A Content Distribution Network (CDN) is a network of servers/data centers distributed across the globe that helps highly trafficked websites keep up with the constant demand for data. A CDN does this by offloading some of this load from the website’s primary servers. For instance, sending all the images that make up a web page to millions of users can be a demanding task and easily overwhelm a small group of servers. A CDN can act as a middle-man, sending these images directly to the user without the website’s own servers coming into play, thus improving response time. This is known as “caching.”

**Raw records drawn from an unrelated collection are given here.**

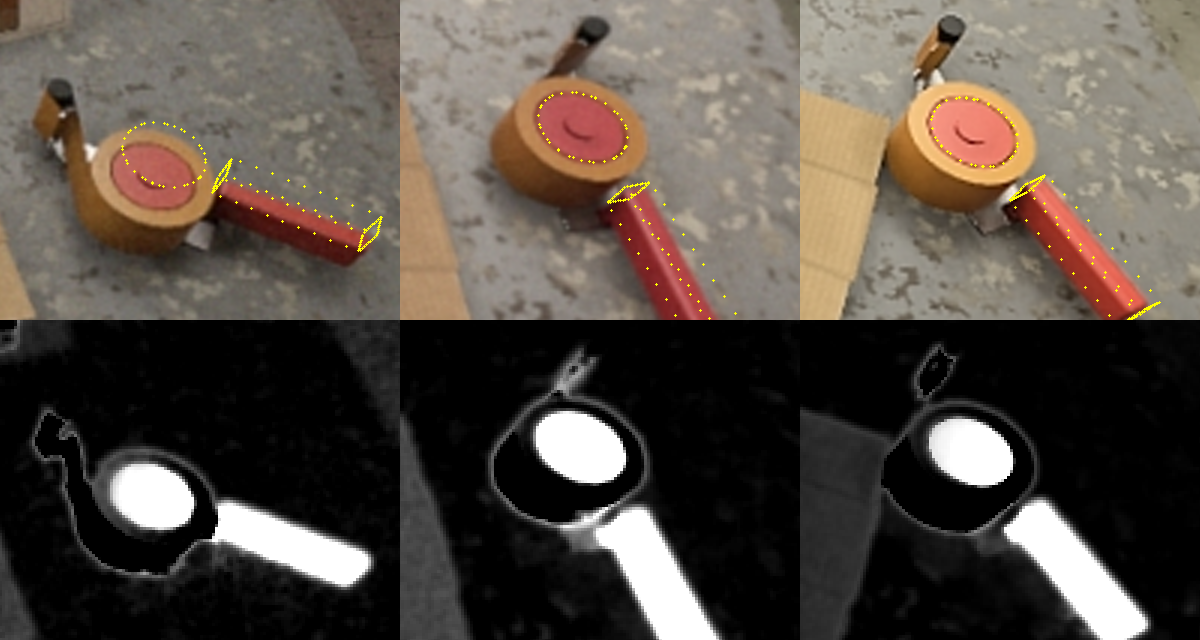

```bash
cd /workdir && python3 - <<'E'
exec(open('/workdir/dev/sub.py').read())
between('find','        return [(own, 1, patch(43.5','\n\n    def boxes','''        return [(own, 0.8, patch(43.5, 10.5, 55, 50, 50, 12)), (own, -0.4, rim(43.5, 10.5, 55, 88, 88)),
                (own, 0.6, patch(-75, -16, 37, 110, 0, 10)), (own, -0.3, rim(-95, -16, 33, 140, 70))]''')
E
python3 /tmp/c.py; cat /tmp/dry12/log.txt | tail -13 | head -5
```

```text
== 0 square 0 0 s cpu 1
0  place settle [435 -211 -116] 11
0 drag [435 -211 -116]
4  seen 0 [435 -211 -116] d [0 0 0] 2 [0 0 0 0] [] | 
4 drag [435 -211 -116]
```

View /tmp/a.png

The CDN can further improve the speed and responsiveness by serving assets (images, videos, JavaScript, and other files) from a location closer to the end-user. This cuts the amount of cross-continental traffic, as a local server is usually quick to respond.
Why did so many websites go down together?
Fastly – a global CDN provider to some of the world’s biggest websites – acknowledged an outage just before 10:00 UTC, which caused several websites to go down. Fastly’s network spans the globe and aggregates traffic for multiple websites. When a part of a CDN goes down, it affects any websites served by that part. For instance, Fastly has five cities with a current or planned presence (caching server infrastructure) in India. If any or all of these servers went down, websites using Fastly’s CDN would appear slower or inaccessible to users in India.
Such outages can be isolated or affect traffic globally, depending on how severe.
What’s the status of these websites now?
Fastly responded to the outage and rolled out a fix by 10:57 UTC. According to their status page, Fastly customer websites would continue to see “increased origin load” as the services came back online. This means that when there’s no middle-man caching images and assets, requests from millions of users will go directly to a website’s main servers, possibly slowing down response.
At the time of writing, affected websites such as Twitch, Amazon, Spotify, Reddit, HBO Max, and Quora are accessible to users in India.